The Mercury would try in Game Five to become the first team in WNBA history to win a title on the road. Detroit, which won championships in 2003 and 2006, goes home to the Palace of Auburn Hills, where it is 5–1 this postseason. The only loss was a 28-point rout by the Mercury in Game 2.

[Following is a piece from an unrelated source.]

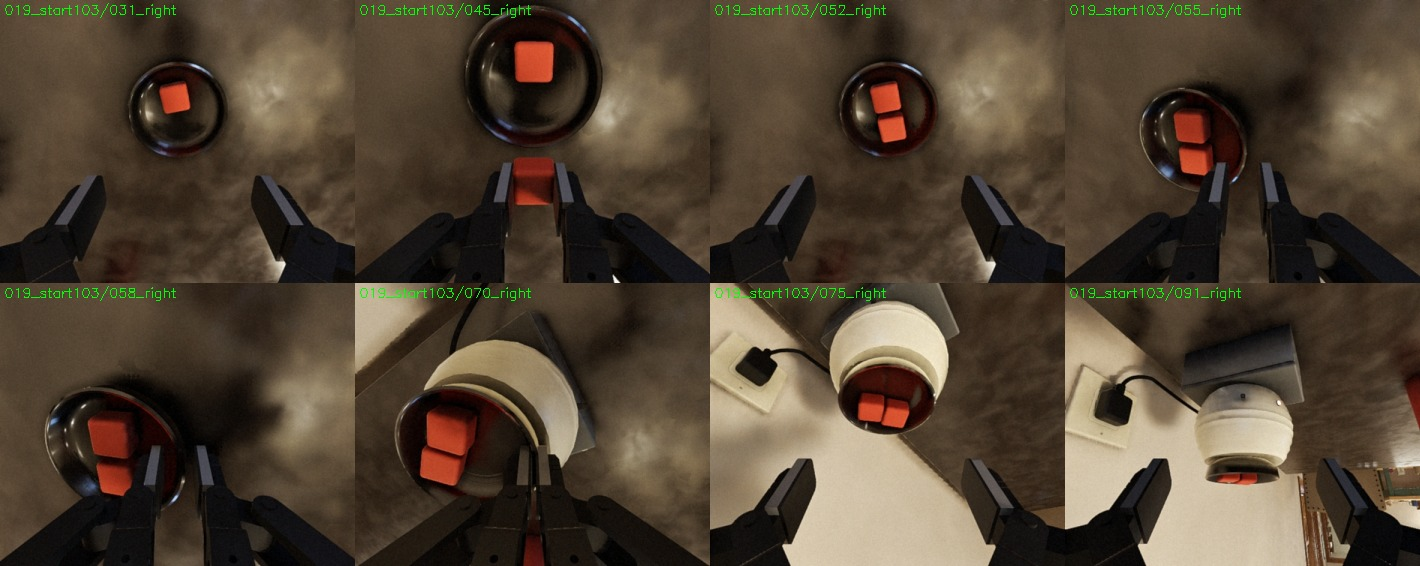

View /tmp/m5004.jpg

Phoenix shot 34.7 percent from the floor in an 88–83 loss in Game 3 - matching the worst shooting percentage in Westhead's two seasons as head coach. The Mercury came out just as cold this time, hitting two of their first 11 shots and finishing the first period 5-for-18 (27.8 percent). But Detroit was even more out of sync, and the Mercury went on a 14–4 run late in the first quarter and early in the second to take a 22–14 lead. The Shock found their rhythm in the second quarter, hitting 9-of-19 shots to take a 35–33 halftime lead. But they had missed an opportunity to bury the Mercury.

===Game 5===

A fast start helped Phoenix become the first team in the WNBA's 11-year history to claim the title on the road. Cappie Pondexter, in her second year in the league, scored 26 points and was chosen as the series MVP. Penny Taylor scored 30 points and Diana Taurasi had 17 for the Mercury.

The Shock lost the last two games of the series, ending their bid to win back-to-back titles. Detroit also won the championship in 2003.

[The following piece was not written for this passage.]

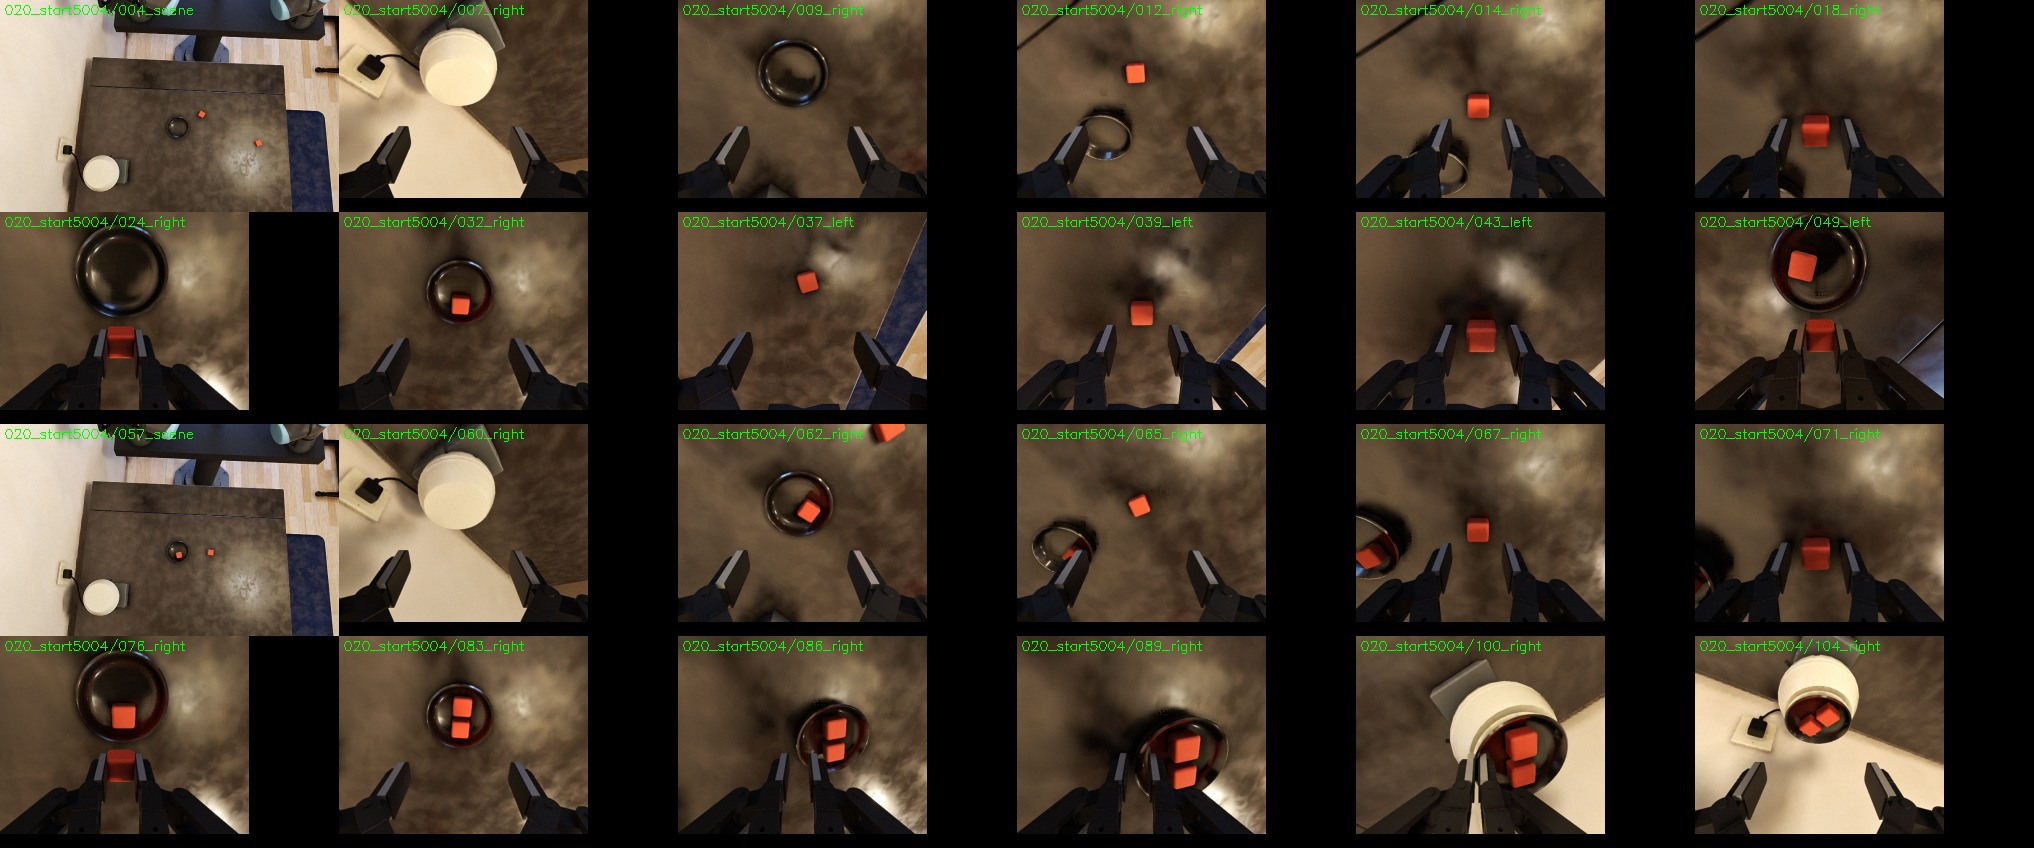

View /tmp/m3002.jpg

Phoenix took some steam out of the home crowd, announced at more than 22,000, by surging to a 20–9 lead midway through the first quarter. Taurasi had eight points, including two 3-pointers, in that stretch. The large deficit quickly took Detroit out of its game. The Mercury's smallest lead in the second half was nine points. Katie Smith had 18 points for Detroit, which committed 17 turnovers compared to only nine for the Mercury.

This was the Mercury's first WNBA championship. They previously appeared in the WNBA Finals in 1998.